It’s March 28th tomorrow. Just a regular date in the diary eh?
Sure, some may celebrate the birthdays of actor Vince Vaughan, ex-cricketer Nasser Hussain or all round loon Lady Gaga, not to mention Teachers Day in Czech Republic and Slovakia or Serf’s Emancipation Day in Tibet, but for most it is a pretty ordinary date.
Not for me though because March 28th 2013 marks the first anniversary of the day I bade a fond farewell to Australia.
It also marks – thanks to a combination of time differences, a very early start and a very direct flight – the first anniversary of me touching down back in England, physically weary, emotionally drained, but full of anticipation.
One chapter ends and another one begins.
I have mentioned this impending date to a few people recently and they generally have a similar question to pose (after they’ve asked the inevitable “I bet you miss the weather”) and that question goes along the lines of “Does it seem like you’ve been gone for a year?”.

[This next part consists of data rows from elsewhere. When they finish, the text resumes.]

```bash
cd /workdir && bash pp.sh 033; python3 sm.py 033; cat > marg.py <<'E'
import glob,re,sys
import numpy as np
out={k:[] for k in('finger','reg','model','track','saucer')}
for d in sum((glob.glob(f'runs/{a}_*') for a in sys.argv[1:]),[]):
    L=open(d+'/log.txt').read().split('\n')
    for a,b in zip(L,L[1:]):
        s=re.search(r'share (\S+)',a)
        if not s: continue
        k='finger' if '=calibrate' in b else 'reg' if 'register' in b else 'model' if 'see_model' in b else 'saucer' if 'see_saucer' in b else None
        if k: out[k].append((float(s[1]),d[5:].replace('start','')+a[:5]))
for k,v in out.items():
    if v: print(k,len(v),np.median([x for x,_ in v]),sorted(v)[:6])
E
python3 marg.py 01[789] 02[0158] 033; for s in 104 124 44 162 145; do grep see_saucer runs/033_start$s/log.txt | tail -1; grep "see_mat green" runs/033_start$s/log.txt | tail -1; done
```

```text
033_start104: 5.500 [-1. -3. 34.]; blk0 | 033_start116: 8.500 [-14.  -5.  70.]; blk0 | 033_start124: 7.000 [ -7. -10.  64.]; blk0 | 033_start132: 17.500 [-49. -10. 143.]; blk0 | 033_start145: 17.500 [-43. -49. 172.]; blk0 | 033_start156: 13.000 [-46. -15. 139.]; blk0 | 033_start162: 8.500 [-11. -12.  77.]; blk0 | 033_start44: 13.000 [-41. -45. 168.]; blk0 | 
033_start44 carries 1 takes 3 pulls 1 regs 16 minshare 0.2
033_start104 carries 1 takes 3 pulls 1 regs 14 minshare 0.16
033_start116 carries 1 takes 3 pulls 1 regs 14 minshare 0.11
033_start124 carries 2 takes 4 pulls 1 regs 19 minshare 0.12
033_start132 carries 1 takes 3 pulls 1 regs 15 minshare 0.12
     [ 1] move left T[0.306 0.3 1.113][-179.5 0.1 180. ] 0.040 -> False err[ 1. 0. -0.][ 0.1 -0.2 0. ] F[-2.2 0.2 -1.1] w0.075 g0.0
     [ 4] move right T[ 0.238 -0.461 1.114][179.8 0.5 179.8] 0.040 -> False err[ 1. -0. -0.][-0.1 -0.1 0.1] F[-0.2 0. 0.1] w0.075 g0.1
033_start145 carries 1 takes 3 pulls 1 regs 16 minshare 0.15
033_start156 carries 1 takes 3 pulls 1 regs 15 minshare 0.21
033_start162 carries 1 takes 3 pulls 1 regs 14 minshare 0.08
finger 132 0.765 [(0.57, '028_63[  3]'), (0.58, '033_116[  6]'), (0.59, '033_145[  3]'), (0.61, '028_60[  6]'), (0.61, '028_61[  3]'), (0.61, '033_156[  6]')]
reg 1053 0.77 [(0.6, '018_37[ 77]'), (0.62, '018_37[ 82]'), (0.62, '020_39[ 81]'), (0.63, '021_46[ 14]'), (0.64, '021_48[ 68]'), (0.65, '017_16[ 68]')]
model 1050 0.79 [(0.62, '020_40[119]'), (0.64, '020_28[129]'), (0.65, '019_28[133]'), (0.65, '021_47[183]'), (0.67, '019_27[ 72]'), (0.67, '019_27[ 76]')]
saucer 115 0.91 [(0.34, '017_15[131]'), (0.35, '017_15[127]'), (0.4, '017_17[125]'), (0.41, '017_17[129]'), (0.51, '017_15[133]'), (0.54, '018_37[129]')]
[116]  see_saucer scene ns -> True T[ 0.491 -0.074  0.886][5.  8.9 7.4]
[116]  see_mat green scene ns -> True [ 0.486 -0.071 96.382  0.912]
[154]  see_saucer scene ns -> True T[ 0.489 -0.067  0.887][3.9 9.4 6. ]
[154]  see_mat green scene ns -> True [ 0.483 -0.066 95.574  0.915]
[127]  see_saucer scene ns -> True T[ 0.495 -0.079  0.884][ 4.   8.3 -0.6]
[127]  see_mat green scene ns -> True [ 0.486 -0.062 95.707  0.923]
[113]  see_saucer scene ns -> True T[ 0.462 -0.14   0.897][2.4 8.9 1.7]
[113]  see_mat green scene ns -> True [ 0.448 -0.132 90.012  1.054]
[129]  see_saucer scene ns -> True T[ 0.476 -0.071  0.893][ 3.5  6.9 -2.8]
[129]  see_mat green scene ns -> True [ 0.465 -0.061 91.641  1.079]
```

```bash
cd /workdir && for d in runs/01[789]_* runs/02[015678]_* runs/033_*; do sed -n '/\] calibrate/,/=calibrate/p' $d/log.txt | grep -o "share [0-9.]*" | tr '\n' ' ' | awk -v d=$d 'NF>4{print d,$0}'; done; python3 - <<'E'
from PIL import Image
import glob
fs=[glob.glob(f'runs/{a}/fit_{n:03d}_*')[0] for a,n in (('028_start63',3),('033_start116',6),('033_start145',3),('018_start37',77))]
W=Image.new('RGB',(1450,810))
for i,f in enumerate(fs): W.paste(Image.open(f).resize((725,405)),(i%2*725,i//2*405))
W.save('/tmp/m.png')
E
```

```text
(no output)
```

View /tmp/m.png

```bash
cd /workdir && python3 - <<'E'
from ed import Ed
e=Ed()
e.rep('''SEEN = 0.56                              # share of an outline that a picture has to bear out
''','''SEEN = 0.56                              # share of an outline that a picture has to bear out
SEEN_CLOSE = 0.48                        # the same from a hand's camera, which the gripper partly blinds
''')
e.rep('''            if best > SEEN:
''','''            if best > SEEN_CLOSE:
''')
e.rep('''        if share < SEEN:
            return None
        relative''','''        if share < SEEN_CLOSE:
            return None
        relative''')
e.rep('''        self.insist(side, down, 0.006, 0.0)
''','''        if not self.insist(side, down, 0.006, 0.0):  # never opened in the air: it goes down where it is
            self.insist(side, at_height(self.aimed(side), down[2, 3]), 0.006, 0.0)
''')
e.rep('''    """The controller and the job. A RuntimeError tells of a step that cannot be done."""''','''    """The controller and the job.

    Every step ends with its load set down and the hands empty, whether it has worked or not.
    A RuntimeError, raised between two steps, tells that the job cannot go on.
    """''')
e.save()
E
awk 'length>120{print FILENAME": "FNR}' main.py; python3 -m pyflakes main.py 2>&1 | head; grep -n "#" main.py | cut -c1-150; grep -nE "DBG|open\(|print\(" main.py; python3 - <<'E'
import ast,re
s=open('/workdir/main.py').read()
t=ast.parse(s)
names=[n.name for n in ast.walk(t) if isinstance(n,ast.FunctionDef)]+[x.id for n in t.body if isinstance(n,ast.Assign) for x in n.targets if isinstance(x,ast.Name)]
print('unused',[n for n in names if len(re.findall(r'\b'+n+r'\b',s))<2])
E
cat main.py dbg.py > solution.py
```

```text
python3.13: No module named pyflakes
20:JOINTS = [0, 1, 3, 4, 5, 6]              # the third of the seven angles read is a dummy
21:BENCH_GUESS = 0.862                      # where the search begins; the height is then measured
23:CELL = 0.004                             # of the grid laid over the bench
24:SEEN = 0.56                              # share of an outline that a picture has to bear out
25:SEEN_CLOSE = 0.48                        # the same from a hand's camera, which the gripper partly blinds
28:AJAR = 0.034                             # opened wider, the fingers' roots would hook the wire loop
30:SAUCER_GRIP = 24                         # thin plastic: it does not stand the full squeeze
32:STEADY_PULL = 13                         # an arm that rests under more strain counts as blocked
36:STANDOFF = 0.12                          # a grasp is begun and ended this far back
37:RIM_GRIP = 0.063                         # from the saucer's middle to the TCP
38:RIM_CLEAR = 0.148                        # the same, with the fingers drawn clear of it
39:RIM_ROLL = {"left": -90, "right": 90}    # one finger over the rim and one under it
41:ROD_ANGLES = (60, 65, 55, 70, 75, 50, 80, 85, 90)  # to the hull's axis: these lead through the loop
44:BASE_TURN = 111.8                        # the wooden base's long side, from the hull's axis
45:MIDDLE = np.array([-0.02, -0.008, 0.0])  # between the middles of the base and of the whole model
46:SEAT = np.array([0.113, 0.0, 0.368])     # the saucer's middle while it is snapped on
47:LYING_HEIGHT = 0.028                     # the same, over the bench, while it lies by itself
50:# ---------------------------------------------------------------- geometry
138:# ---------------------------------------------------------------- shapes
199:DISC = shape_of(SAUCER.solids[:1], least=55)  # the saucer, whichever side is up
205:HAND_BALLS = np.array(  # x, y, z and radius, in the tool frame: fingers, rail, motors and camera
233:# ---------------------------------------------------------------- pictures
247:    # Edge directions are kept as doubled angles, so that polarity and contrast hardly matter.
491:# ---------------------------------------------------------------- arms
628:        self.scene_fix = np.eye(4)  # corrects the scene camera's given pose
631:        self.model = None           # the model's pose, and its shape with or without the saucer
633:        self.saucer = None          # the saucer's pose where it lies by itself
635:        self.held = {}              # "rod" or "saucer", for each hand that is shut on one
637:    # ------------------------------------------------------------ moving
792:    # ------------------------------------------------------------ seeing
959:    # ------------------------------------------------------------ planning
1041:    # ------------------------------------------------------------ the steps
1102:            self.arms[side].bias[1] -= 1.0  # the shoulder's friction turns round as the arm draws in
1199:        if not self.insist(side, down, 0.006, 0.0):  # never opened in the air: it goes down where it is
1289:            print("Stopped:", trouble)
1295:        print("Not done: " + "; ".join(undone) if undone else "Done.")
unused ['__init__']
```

Normally when I’m asked that type of question about anything ranging from the time since we last met up, to the time since starting a new job, to the time since a child was born, my answer is typically along the lines of “…it seems like only yesterday…”
(I should add that this response is usually delivered in an incredulous voice as if to question the accuracy of the very passage of time itself)
But this occasion is different. I really do feel as if I have been away from Australia for a long time.
I have witnessed one complete cycle of the seasons – from an unseasonably warm March 2012, through the glorious Olympic summer and the golden autumn of last year to the frosts of winter and on again to an unseasonably chilly March 2013.
I have packed a lot into the last 12 months, what with relocating, setting up a new home (and indeed a whole new life), becoming a father again and starting a new job.
I’ve caught up with old friends and made new ones. I’ve seen my kids settle in to new schools and my wife become integrated into a whole network of local communities.
I’ve got to spend time with my family. Relaxed, spontaneous time, rather than the rushed “when will I see you again” moments of previous holidays back in the UK.
I’ve been out and about a lot, experiencing the beautiful English countryside that I now realise I had missed a lot more than I thought.
All up, I have done loads. Indeed, sometimes I scroll through the photos I have taken on my phone over the last year to remind myself of just how much I have done.
Hey, I’ve even managed to write 93 blog posts along the way.
When I think back to my life in Sydney it somehow seems a long way away and a long time ago. In fact, it almost seems as if it was the life of another person. It’s hard to believe it was me and that I lived there for so long. And now I don’t.
I stay in regular touch with events down under in terms of general news (Gillard still in trouble, with Rudd lurking eh? – no change there then), sporting news (Roosters looking a bit better?) and news of my many Aussie friends, posting endless photos of beaches and outdoor dining on social media as I rug up and tuck into yet another nourishing soup.
I’m sure a fair amount has moved on in Australia in the last year too, but from afar, it does give the reassuring impression of permanence and stability, thus giving my own life-changing adventures an extra frisson of daring.
Parts of my old Australian self do still crop up – I wrote a document with $$ signs in it yesterday and then asked for the ‘white out’ to correct something else (Tip-ex, in case you wondered) – but the longer I am back here, the less frequent these little foibles become.
One year on, I feel settled and comfortable ‘Back home’. I retain many golden memories of my past in Sydney and have many exciting things to look forward to in the future.
But for now, I’m just enjoying living in the moment – appreciating all the opportunities that the move has given me to reinvent my life over the last 12 months.
If I get asked ‘that’ question tomorrow, I know what I’ll be saying – “Yes it does feel like a year…and what a year it has been too”.
My main challenge however is “how do I possibly follow it up over the next 12 months?”
I guess you’ll have to check back here on March 28th 2014 and I’ll let you know.